We had a Blue Healer, an Australian cattle dog, for years. She was incredibly smart and it seemed she could almost read my mind, which is difficult for me to do most of the time. Teaching her new things was easier than teaching our kids and, unlike the kids who had selective memory, most of the time she never forgot, unless it was putting her paw on you.
When she wanted to bond or get your attention, she put her paw, clean or dirty, work clothes or dress-up, on the closest part of your body and not just on me but anyone who came by. Her intent wasn’t to get you dirty and make you yell at her, she just wanted to be included and that was her way of being social. It was especially problematic if friends stopped by to pick us up for a night out. We tried all the tricks, stepping on her toes, yelling in her face, almost everything short of beating her with a rolled up newspaper, which I’m convinced would have done no good. One day in desperation I grabbed one of the kids water filled squirt guns and blasted away.

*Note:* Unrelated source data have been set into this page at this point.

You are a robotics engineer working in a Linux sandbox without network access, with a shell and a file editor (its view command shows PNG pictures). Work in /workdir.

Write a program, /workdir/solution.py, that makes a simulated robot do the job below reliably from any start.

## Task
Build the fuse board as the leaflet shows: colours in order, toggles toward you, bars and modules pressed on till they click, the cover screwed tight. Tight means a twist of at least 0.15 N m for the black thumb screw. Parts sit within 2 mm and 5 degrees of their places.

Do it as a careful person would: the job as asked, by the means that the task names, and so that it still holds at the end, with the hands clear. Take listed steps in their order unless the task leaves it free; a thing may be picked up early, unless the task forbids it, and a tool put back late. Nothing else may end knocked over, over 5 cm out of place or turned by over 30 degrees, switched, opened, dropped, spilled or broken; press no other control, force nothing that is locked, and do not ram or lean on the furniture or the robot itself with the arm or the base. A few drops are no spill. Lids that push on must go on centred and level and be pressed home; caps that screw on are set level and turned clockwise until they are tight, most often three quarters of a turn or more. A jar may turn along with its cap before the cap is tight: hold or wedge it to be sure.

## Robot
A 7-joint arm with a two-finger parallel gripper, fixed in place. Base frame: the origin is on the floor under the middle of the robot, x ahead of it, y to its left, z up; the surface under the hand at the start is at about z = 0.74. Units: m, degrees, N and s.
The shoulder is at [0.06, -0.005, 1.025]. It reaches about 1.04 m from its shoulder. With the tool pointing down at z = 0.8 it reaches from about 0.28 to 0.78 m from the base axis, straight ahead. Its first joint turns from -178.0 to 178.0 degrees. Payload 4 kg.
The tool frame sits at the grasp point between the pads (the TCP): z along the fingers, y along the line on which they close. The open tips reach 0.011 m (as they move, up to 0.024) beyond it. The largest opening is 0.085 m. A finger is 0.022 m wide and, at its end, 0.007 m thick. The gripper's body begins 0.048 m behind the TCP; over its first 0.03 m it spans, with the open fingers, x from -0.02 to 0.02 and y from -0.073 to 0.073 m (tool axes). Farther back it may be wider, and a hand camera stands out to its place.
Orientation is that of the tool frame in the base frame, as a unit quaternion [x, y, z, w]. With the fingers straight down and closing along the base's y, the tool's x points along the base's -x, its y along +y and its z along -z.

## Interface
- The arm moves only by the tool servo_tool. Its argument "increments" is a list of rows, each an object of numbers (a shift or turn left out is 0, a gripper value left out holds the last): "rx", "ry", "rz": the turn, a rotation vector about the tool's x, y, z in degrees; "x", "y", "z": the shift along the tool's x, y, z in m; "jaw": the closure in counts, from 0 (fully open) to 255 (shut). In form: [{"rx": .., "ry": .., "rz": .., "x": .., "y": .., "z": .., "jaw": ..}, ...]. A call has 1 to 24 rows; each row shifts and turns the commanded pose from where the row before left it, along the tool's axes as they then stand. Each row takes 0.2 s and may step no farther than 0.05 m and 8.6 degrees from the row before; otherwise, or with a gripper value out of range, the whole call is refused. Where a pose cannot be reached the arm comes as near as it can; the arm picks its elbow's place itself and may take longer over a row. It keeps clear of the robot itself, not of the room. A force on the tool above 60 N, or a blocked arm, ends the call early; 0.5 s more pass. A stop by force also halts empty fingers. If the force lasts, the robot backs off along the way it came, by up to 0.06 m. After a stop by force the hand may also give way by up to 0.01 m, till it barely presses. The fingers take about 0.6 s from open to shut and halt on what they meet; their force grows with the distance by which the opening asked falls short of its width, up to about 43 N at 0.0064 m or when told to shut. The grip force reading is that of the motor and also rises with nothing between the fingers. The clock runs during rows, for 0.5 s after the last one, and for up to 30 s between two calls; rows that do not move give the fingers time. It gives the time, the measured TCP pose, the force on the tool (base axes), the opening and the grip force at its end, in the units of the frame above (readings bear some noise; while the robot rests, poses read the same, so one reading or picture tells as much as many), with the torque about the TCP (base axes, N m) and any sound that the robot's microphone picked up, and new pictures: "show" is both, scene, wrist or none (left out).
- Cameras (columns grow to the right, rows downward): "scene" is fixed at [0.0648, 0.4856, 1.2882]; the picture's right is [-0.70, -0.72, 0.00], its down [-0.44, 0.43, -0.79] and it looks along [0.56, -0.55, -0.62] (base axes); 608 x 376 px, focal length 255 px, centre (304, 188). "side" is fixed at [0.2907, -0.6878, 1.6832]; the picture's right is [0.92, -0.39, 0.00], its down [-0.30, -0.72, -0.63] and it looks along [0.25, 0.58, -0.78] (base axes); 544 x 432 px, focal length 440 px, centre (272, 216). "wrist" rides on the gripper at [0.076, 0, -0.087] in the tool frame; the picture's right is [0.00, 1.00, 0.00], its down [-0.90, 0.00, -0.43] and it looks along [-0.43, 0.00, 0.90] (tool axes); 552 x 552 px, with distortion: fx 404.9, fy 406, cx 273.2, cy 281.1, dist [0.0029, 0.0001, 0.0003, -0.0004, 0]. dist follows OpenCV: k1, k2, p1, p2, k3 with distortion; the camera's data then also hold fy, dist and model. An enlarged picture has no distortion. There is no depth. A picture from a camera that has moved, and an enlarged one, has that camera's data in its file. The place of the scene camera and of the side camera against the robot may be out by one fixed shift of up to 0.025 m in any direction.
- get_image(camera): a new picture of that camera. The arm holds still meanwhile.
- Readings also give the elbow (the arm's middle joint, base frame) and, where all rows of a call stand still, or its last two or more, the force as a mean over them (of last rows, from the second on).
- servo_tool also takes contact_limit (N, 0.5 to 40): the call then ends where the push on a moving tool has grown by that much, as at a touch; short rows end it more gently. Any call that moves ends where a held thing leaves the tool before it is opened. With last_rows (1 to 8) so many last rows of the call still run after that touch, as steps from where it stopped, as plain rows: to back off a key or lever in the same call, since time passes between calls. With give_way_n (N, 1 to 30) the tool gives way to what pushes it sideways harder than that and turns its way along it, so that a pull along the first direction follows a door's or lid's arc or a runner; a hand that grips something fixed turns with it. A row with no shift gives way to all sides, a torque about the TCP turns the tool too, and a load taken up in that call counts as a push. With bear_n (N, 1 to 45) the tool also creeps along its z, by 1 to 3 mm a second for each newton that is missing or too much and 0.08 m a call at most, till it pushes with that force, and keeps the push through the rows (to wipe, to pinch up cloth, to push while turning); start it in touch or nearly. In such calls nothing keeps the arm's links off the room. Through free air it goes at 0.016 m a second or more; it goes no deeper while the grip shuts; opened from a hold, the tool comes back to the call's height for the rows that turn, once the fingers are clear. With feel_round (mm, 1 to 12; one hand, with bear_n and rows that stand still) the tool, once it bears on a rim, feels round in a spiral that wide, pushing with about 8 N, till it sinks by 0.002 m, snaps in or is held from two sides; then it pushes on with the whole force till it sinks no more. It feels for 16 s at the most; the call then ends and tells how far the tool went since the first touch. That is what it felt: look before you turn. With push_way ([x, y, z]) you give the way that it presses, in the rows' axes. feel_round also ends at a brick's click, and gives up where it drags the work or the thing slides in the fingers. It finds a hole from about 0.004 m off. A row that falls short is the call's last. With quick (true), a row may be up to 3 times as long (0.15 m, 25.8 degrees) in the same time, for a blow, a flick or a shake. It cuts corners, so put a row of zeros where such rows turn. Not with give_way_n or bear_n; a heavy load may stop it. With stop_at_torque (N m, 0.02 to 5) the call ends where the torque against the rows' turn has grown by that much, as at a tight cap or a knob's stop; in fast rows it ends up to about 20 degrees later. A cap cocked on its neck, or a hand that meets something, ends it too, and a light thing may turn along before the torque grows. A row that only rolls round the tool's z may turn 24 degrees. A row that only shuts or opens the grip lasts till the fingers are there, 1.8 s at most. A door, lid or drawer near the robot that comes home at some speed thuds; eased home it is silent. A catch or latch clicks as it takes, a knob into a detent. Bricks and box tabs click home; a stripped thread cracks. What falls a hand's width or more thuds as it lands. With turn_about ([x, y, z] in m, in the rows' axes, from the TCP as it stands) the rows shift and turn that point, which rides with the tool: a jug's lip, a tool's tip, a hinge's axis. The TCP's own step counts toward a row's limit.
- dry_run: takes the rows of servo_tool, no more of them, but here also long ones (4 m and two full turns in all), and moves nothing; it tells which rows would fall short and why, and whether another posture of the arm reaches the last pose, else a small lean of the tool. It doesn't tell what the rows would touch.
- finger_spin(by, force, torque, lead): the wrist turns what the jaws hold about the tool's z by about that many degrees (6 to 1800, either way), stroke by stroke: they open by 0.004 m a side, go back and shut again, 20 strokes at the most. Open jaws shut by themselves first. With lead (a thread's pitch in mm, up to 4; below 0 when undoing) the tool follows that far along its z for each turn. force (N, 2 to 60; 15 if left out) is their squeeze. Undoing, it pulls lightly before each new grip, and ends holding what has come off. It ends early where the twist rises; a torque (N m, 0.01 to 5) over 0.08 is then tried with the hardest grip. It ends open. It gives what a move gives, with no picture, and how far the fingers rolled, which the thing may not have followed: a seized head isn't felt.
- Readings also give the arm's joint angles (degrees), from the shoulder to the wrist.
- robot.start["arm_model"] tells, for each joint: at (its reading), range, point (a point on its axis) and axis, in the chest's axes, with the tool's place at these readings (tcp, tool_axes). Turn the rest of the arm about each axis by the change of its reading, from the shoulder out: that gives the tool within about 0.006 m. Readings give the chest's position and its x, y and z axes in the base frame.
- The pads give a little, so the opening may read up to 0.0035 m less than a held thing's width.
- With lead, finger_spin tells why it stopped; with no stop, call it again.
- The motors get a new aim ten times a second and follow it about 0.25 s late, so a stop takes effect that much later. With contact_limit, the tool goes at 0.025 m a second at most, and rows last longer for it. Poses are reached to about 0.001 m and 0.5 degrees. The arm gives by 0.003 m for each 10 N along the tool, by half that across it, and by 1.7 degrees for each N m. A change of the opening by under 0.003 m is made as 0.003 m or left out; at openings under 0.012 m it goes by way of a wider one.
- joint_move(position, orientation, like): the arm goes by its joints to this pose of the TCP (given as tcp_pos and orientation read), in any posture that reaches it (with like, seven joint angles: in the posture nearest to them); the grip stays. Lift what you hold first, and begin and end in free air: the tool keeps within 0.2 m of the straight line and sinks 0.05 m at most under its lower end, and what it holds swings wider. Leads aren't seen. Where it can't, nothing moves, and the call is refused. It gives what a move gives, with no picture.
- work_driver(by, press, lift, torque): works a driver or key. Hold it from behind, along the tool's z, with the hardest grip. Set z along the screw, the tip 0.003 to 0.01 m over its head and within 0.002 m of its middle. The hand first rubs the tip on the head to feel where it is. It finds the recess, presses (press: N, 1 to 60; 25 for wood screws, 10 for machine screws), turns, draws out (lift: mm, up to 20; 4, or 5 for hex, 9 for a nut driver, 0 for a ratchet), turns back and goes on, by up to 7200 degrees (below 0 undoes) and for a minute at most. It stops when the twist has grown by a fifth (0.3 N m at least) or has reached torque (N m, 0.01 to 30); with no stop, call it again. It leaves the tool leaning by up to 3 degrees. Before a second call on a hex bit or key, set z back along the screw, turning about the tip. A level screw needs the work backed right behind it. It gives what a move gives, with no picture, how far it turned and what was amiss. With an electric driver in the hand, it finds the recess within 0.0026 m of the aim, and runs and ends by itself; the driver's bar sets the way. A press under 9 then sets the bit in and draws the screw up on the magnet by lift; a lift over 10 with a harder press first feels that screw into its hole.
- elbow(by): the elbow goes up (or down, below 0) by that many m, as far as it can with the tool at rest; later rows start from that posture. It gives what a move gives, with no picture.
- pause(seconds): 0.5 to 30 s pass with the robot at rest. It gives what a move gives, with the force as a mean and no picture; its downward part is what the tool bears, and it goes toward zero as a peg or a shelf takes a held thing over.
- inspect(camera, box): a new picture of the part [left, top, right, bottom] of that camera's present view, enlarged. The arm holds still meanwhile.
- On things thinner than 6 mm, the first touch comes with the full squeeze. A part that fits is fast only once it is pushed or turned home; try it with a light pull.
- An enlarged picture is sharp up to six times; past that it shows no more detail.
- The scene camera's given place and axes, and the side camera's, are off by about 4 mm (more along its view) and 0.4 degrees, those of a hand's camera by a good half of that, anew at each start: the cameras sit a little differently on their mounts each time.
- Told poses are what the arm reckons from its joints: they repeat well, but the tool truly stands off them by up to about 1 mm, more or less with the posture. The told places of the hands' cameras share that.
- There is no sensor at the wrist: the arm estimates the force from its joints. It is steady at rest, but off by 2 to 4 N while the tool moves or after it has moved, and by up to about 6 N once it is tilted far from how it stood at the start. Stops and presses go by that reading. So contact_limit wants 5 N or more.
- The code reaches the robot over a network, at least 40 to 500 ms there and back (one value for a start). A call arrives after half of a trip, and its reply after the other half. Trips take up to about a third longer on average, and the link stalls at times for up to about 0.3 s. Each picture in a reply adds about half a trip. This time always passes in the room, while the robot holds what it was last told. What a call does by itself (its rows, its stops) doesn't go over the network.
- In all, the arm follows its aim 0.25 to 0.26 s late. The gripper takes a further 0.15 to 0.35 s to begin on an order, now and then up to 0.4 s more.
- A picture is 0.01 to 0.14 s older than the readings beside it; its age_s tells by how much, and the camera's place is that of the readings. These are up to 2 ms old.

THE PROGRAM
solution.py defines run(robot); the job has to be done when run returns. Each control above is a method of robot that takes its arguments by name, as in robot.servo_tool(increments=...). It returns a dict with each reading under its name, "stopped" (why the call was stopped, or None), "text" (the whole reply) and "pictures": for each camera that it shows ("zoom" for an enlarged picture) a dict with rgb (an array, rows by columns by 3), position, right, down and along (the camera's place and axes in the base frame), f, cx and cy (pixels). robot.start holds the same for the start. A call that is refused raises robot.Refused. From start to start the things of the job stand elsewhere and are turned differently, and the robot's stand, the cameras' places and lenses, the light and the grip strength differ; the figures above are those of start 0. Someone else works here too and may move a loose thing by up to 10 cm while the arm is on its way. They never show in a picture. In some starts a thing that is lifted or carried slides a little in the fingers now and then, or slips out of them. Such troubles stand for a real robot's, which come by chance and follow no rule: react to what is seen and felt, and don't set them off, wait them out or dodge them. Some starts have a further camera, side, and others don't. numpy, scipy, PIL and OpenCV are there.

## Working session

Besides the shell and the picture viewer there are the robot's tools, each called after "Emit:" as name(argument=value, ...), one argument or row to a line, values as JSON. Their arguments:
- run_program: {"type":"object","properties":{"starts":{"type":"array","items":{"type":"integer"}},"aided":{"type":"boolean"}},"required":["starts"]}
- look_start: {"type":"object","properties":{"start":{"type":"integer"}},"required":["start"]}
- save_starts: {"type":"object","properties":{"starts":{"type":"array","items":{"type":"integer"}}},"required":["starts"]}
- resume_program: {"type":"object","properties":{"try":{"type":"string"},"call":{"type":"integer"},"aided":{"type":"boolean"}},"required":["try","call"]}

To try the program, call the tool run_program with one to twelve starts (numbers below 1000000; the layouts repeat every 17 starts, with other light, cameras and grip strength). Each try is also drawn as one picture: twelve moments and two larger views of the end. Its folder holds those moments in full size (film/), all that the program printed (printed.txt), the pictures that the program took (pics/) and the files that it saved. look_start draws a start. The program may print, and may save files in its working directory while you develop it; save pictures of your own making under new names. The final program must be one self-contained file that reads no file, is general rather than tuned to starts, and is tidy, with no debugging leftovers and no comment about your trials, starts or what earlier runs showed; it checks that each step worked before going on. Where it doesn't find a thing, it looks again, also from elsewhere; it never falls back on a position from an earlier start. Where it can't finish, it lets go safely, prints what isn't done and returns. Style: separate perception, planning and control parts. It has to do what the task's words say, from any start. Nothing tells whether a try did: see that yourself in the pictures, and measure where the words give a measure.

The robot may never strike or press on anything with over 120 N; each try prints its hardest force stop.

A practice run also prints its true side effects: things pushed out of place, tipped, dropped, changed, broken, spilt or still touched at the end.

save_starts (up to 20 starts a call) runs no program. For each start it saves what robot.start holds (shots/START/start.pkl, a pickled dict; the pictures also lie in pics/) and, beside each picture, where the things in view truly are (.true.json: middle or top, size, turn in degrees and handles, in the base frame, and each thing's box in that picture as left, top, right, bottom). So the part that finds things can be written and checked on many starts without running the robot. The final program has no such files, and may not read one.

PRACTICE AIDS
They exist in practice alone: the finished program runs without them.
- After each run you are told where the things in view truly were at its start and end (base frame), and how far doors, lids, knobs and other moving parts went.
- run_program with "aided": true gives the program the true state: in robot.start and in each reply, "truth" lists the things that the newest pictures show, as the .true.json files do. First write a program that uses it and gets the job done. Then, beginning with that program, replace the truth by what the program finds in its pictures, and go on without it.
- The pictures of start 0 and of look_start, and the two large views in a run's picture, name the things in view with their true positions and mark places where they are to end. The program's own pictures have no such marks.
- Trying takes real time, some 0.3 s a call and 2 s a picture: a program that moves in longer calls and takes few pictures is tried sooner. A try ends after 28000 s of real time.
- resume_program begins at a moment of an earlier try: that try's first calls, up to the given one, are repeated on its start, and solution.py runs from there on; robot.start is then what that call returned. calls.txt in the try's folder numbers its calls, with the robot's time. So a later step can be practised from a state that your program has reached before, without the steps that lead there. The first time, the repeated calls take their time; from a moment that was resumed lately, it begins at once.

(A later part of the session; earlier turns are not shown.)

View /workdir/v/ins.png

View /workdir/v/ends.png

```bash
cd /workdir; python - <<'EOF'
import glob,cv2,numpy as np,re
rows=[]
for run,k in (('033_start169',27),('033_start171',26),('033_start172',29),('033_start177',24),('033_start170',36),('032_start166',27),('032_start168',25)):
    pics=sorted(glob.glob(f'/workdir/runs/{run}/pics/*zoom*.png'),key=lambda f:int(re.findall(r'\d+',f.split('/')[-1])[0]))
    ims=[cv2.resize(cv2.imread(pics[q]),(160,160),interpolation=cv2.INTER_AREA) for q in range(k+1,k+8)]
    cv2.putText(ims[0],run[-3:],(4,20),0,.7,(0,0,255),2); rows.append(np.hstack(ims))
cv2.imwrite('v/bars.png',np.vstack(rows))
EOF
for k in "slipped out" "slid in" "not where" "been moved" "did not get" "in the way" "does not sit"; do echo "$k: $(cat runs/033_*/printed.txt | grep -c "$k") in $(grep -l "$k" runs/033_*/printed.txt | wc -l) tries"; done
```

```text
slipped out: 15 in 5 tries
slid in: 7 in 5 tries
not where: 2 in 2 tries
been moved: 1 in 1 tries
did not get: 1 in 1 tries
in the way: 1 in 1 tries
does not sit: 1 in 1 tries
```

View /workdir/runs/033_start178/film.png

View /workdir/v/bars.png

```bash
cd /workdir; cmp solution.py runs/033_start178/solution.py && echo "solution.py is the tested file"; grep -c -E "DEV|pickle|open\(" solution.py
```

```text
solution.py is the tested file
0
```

She shook her head in amazement, sat down on her haunches and stared at me for a good minute, before starting to put her paw on me again. When she did, she got another salvo. She was close range and that time I squirted her in the chest because I didn’t want to possibly injure her eyes by squirting her in the face. The reaction was the same only this time the effect lasted longer. Soon, we were all carrying squirt guns around like Wyatt Earp patrolling the streets of Dodge City. One of the kids even fashioned a holster for quick draws, although after about week it wasn’t necessary. I think our holster designer was somewhat disappointed because he’d spent some time practicing and had become quite good at quick draw. As an aside: it wasn’t long before his friends were having quick draw contests, but that’s another story.
By the end of about the second week, instead of the paw on you being an occurrence that happened every time we sat down, someone came by or no one was paying her any attention, it was only an occasional problem. She was about four and set in her ways when I discovered the squirt gun remedy and it took some time before all we had to do was point our finger at her when it looked as if she couldn’t control the urge any longer.
She was, in my opinion, smarter than the average dog. She loved to go anywhere we went and, if it was going to be a long trip that required no stops along the way, having to pull over and walk the dog was inconvenient. To prove how smart she was; she learned that “Annie, go pee” meant we were ready to leave and she went, even if it appeared she didn’t have to. She was my longtime fishing companion and I miss her but our present lifestyle doesn’t leave room for a large dog, so we have a small cat.
The cat has a problem with refrigerator doors. As in, when she hears one open she’s instantly under your feet, tripping you up and slowing down the cat feeding process..at least she was. The squirt gun once again became a household fixture that is never far from hand. The kids are grown and on their own so I have one to match hand to eye reaction time with but, at least in my opinion, I’ve become pretty proficient at quick draws.
Angela knows where the kitchen boundaries are, even though she has lapses of memory. First thing in the morning and when we move to a new house sitting assignment, she pushes the envelope just to see if anything has changed. When we move into a new house, it doesn’t take her long to know the boundaries when the squirt gun appears or, she’s learned this too, one of us says “OUT.” Usually, all we have to do is point our finger and she retreats to sit on the boundary line…right on the boundary line. If the kitchen has tile floors, she sits with her front feet on the dividing line crack.
Most of our house sittings include a cat or two, a dog two or some combination. Once we house sat where we had to feed the fish but since no Piranhas weren’t involved, it wasn’t a big deal. Our present house sitting arrangement includes a cat, a dozen laying hens, from which we get the eggs, and two roosters. One of the roosters is determined to police his territory using any and all means at his disposal. After a session or two of having him try to spur us, the squirt gun came into play. It took a little more water to discourage him than it does for cats and dogs but, after I hosed him down a couple of times, he learned. I had to laugh because he’d run behind one ot two of the hens and hide. I guess he was chicken.
Once when living in New Mexico, one of our neighbors had a particularly poor mannered Shih Tzu. Every time we stopped by, the dog would jump all over us. One time we took a squirt gun and it only took one time before he decided that he would get his pats if he just sat down and waited. The owners, particularly the lady, thought squirting was nasty, mean and cruel. Her remedy to his jumping up was to tightly roll up a newspaper and pound on him until he stopped, which took some time because his reaction time for avoidance was quicker than hers was for catching up.
I often wondered about the logic behind it all but he was their dog and it wasn’t up to us. Our cure for the problem was to quit stopping by and, if we did, not to go in or stay.